Saturday, November 29, 2025

Data Feminism - The Importance of Being Earnest


Statistics and economics are two sciences which are adept at explaining the past than predicting the future. While Nobel Laureates of all science streams are awarded for their studies that transform the future, the Sveriges Riksbank Prize in Economic Sciences invariably goes to an economist who explains the past. Statistics is definitely not as vast as economics and, therefore, could be diagnosed with a lesser effort for the maladies that plague it. Data Feminism is a delightful step in this direction.

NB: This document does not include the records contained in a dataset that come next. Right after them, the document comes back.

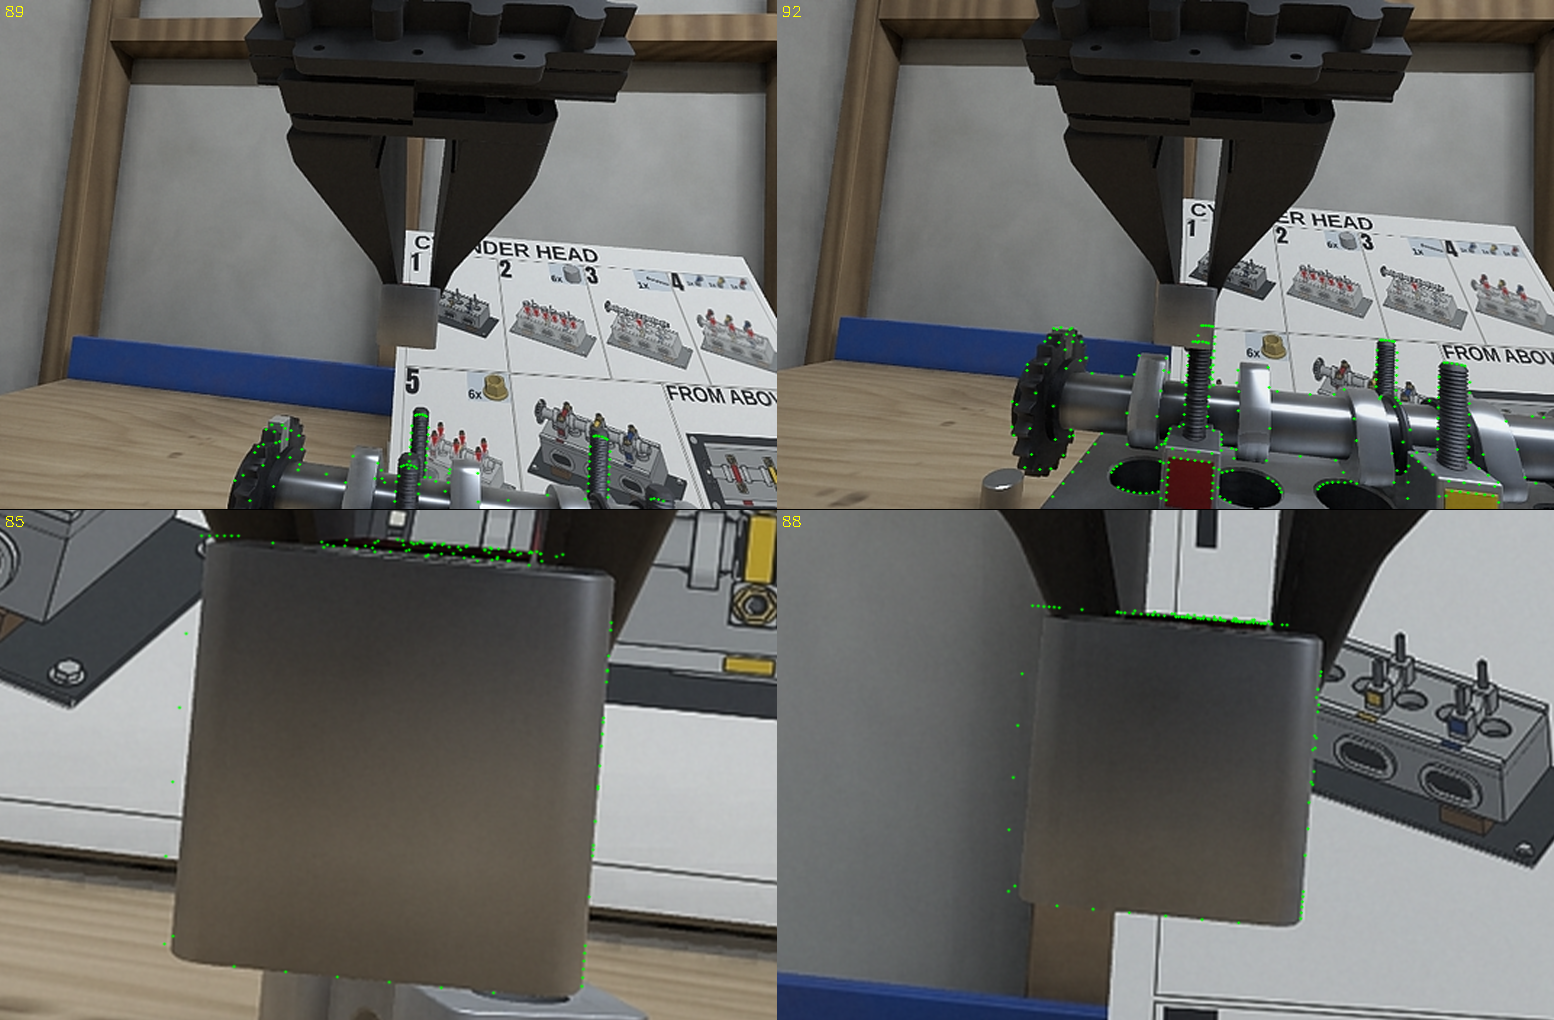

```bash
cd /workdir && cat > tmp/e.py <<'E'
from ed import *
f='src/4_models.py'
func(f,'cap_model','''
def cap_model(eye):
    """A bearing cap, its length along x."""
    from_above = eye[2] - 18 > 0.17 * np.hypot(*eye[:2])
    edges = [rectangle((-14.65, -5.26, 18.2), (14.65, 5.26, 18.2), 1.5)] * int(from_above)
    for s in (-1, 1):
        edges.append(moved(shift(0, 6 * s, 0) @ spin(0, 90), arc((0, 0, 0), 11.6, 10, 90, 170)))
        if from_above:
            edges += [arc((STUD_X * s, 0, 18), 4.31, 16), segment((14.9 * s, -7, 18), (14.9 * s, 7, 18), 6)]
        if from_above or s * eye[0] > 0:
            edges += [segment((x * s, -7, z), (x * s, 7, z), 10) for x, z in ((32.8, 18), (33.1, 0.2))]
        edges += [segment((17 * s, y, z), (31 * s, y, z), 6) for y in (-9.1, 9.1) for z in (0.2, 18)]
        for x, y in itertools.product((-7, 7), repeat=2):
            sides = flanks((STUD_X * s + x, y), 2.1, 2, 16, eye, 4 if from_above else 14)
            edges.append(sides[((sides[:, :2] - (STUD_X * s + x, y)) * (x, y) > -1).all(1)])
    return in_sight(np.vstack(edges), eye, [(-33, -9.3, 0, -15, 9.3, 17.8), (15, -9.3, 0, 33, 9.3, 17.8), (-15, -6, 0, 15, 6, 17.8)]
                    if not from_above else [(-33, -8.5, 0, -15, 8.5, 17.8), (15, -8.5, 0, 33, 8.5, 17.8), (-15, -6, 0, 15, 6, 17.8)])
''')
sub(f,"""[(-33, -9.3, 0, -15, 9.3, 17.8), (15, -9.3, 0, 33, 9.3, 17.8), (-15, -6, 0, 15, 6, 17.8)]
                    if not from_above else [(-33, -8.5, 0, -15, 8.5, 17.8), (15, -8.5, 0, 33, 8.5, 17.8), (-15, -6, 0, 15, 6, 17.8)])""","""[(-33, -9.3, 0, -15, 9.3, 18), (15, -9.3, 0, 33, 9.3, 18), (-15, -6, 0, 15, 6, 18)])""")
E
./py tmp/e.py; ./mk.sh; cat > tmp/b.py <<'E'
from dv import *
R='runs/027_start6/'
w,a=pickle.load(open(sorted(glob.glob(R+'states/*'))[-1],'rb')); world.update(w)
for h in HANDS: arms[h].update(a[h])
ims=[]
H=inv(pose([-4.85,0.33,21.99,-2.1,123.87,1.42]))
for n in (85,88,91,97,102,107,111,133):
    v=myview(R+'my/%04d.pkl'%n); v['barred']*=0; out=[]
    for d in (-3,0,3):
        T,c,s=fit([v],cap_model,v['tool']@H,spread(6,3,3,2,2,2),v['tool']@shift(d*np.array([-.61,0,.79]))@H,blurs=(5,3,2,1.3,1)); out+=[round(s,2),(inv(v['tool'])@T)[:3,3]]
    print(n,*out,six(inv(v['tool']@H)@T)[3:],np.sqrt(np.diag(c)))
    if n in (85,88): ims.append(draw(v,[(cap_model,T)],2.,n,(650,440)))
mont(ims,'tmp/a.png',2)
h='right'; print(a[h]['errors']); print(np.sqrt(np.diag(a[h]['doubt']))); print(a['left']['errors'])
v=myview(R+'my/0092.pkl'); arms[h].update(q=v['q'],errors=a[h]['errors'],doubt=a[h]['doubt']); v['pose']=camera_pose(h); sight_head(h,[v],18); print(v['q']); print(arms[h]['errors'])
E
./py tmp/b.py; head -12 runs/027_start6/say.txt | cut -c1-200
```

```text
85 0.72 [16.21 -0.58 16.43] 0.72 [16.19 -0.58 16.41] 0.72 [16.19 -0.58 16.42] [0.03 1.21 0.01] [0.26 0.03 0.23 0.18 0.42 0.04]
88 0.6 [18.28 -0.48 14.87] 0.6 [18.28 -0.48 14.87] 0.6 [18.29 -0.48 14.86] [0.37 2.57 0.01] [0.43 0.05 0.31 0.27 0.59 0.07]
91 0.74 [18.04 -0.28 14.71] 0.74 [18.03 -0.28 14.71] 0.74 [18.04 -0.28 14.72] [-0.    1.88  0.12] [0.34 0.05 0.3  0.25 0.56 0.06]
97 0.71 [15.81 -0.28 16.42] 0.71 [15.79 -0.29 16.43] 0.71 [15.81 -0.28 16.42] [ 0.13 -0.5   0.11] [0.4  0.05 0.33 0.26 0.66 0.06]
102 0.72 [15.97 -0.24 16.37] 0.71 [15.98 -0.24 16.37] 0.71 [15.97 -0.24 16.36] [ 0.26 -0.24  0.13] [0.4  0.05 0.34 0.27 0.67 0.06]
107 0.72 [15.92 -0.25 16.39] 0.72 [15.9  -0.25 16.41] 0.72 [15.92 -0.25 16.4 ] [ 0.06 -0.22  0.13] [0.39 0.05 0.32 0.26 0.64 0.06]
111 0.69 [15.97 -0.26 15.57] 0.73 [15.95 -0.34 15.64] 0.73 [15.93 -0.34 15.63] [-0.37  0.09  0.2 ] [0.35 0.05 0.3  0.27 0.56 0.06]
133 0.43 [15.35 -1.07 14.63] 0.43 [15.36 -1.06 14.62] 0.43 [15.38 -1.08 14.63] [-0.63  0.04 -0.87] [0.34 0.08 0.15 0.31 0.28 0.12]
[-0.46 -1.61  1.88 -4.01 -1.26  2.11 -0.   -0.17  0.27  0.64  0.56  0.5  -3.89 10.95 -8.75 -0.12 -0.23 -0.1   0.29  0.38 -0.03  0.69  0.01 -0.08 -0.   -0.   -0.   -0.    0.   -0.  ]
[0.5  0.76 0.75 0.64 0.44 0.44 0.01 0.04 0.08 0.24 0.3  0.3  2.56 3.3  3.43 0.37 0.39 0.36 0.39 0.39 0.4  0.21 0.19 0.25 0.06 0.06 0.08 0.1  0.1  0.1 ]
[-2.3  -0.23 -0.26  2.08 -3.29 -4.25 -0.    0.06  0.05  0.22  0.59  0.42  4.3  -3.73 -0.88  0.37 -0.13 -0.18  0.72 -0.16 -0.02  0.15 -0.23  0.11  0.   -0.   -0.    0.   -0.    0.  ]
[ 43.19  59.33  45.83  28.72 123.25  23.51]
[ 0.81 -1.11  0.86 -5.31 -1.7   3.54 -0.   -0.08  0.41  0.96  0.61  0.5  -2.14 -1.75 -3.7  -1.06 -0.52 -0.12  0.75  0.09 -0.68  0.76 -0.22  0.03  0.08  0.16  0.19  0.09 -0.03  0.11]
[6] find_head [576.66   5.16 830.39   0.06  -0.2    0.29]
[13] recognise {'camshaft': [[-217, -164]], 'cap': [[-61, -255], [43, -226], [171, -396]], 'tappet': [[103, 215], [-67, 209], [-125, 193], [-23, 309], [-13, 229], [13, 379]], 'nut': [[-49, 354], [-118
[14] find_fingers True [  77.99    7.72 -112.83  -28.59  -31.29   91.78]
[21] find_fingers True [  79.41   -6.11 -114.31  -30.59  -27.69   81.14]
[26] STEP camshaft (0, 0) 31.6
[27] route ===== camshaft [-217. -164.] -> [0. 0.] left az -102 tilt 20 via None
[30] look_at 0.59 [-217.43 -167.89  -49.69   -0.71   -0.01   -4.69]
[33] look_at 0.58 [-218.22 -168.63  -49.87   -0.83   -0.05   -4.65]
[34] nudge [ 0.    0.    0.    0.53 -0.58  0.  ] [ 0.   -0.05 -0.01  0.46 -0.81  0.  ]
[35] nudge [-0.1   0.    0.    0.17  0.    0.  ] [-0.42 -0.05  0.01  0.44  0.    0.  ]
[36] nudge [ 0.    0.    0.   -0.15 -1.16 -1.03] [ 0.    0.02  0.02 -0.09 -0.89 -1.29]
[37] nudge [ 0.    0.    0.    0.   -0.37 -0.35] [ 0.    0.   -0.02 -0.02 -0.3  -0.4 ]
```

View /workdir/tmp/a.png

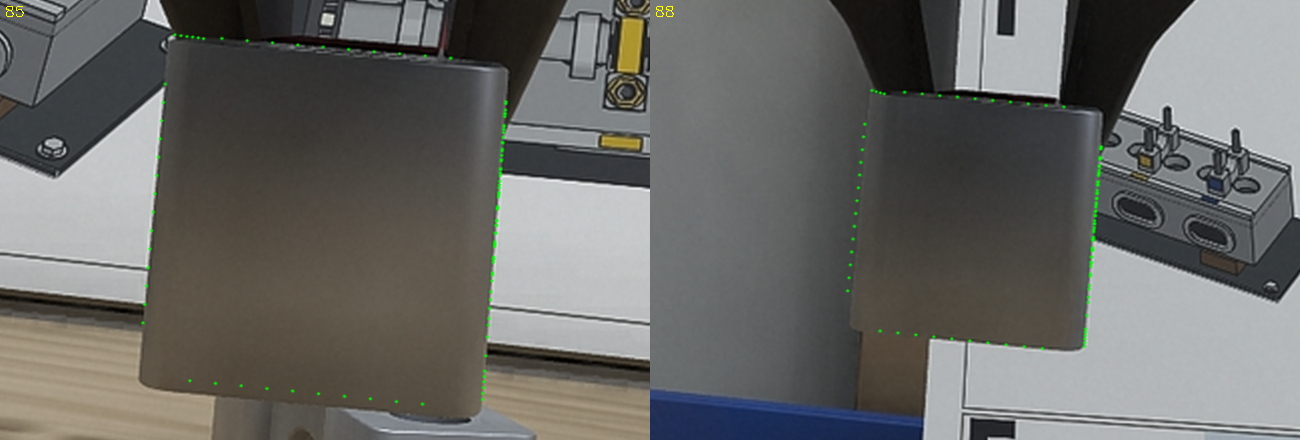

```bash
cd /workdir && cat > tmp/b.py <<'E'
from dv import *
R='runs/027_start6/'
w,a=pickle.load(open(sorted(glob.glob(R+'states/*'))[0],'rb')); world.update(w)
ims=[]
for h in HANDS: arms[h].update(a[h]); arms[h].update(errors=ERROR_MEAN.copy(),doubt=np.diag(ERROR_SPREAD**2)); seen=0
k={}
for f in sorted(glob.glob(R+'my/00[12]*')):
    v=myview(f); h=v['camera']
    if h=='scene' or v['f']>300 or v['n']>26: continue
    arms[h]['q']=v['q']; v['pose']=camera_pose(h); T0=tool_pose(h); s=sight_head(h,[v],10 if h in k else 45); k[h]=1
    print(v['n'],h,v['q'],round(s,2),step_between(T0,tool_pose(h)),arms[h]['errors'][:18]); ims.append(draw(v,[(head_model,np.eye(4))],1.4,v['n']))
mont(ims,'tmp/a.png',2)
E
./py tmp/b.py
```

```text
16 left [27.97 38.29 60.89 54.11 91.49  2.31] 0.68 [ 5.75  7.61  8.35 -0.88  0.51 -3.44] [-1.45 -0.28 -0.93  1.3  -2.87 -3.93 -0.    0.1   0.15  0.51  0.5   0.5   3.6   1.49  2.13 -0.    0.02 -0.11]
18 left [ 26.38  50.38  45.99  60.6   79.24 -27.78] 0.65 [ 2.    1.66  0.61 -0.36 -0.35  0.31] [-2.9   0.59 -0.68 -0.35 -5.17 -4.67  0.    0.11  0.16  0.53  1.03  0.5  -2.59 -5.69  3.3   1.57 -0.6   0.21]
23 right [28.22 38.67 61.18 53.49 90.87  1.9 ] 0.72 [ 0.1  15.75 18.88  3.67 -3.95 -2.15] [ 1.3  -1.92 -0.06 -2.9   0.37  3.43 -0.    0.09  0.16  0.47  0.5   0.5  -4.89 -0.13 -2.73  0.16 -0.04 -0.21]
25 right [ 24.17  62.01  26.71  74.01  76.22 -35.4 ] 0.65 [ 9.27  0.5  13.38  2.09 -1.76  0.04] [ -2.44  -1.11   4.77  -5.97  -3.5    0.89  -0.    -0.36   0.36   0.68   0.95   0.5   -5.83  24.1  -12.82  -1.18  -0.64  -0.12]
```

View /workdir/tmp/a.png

Authored by two American academics, Catherine D'Ignazio and Lauren Klein, this book is eminently readable and shorn of the intimidating academic-style writing. Books written by academics are a semantic nightmare. Their convoluted jargon compulsively prioritise the writers’ erudition over readers’ understanding.  This book is more a passionate plea for action than a lofty intellectual pursuit.


At the outset, the choice of the title is thoughtful and suggestive. Feminism is used as a metaphor for fair opportunities and treatment. The book, like feminism, is both a problem-statement and a potential response. The allegories don’t end there. The book begins with story of Christine Darden, the famed black NASA Aeronautical Scientist, who broke the barriers of race and gender through the American race for space supremacy. In an era where computers were still in their infancy, most complex mathematical problems were solved by humans. Particularly, women. More particularly, three black women - Katherine Johnson, Dorothy Vaughan, and Mary Jackson.  It might look incredulous but these human computers were termed as unskilled manpower and were refused higher positions. Their arresting yet inspiring journey, is subject of a bestseller and a blockbuster, The Hidden Figures. The authors state that, “It is because of both her contributions to data science and her advocacy for women that we have chosen to begin our book, Data Feminism, with Darden’s story”


A decade ago, data sets that lacked integrity were primarily a problem concerning the Government. More precisely, the welfare state. The quintessential welfare state desperately sought cues from data to formulate policies that could maximise the impact of its alleviation initiatives. But the increase in the power of computation and decrease in the cost of computation, both exponentially, made Artificial Intelligence a ubiquitous presence in less than a decade. Not just the Government, but corporations and commoners are nibbling the fruit which is longer forbidden. Falling costs and easy access will soon ensure that AI would be as essential as electricity. As AI seeks to play crucial role in both decision making and service delivery, faulty data set trained AIs are contagions that could get unleashed in the most unsuspecting manner.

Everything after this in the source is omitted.